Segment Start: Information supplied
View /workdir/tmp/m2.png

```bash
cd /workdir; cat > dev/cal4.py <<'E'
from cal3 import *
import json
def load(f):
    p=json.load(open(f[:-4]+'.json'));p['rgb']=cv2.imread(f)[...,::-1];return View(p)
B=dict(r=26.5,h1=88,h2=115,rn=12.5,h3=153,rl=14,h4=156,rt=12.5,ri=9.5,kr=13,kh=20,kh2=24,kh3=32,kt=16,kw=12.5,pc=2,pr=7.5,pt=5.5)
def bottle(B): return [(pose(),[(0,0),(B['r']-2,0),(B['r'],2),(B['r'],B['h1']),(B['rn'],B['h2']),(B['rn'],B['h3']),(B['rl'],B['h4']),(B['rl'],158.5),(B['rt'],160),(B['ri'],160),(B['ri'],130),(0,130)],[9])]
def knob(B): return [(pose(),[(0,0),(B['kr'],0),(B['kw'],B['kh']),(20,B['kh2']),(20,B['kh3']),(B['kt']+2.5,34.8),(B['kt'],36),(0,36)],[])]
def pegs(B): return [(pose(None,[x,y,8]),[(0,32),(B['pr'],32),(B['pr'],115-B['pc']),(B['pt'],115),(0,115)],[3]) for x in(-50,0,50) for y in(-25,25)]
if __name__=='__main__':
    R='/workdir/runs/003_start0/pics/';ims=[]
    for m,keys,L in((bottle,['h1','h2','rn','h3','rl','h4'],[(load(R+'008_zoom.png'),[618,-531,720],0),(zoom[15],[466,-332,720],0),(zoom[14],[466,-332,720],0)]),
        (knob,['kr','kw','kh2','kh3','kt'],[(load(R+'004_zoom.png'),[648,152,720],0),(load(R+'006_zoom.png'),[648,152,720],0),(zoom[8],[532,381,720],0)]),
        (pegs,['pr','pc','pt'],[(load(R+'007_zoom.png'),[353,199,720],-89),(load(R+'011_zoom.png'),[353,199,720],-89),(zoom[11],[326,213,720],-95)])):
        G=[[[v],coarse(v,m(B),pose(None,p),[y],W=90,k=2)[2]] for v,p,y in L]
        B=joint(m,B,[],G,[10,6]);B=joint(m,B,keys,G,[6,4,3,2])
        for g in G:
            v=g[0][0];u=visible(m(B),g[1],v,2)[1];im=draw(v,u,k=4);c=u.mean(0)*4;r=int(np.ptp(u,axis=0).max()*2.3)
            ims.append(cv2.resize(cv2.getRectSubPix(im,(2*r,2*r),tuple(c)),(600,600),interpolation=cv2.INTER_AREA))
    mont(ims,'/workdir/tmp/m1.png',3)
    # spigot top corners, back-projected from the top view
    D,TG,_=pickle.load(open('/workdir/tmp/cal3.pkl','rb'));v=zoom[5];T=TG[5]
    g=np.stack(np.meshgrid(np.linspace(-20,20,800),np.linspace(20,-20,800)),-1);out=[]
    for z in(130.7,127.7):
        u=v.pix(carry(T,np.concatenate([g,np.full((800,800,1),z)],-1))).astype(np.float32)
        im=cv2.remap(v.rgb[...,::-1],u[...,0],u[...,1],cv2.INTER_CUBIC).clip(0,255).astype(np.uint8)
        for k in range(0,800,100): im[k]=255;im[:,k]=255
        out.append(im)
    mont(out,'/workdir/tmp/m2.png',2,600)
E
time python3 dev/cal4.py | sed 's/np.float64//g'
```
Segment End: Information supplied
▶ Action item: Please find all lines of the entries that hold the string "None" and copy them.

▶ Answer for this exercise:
def pegs(B): return [(pose(None,[x,y,8]),[(0,32),(B['pr'],32),(B['pr'],115-B['pc']),(B['pt'],115),(0,115)],[3]) for x in(-50,0,50) for y in(-25,25)]
        G=[[[v],coarse(v,m(B),pose(None,p),[y],W=90,k=2)[2]] for v,p,y in L]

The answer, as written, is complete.